Tra i protagonisti della nuova stagione anche Filippo Maria Macchiusi, artista poliedrico, che ha saputo conquistare il pubblico sin dai primi istanti con la sua presenza scenica intensa ed autentica.
Laureato in Medicina e Chirurgia, Macchiusi ha scelto di seguire la sua vera vocazione, dedicandosi completamente al teatro e al cinema.
Dotato di un raro equilibrio tra leggerezza e profondità, è capace di passare con disarmante fluidità dall’ironia al dramma, coinvolgendo lo spettatore in ogni sfumatura emotiva.

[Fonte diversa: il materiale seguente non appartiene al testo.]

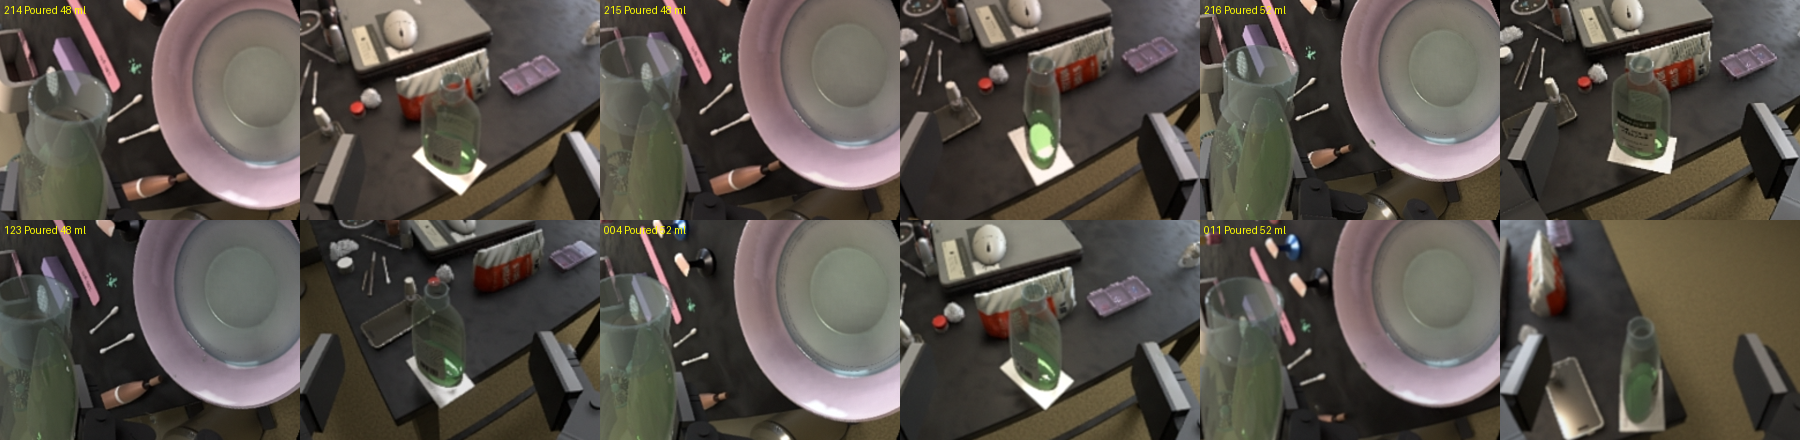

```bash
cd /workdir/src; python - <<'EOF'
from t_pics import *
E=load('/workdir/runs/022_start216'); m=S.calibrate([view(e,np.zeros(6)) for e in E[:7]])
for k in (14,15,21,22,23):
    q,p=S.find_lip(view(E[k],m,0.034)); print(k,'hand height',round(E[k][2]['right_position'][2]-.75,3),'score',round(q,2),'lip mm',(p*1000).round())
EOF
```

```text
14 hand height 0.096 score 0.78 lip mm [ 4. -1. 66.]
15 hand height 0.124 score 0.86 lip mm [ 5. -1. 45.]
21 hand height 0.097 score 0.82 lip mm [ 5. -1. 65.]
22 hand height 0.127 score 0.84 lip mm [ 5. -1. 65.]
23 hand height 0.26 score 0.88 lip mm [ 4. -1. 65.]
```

Indimenticabile la sua recente interpretazione in “Lo stato delle cose“, spettacolo di grande successo, andato in scena al Teatro Parioli Costanzo di Roma e che ha confermato la sua capacità di rendere ogni personaggio umano e credibile.

“Life Is Life è un esperimento di contaminazione tra linguaggi: la sitcom che incontra il teatro, la leggerezza e la profondità…”, afferma Massimiliano Bruno.
“Volevo raccontare il mondo di oggi, con i suoi paradossi e le sue contraddizioni, ma senza rinunciare al divertimento. Un modo nuovo di abitare la scena, un percorso che cresce nel tempo, come la vita stessa…”, afferma Bruno.
Perché, del resto, a volte basta davvero uno sguardo alieno per ricordarci che, nonostante tutto, la Terra resta un pianeta meravigliosamente imperfetto.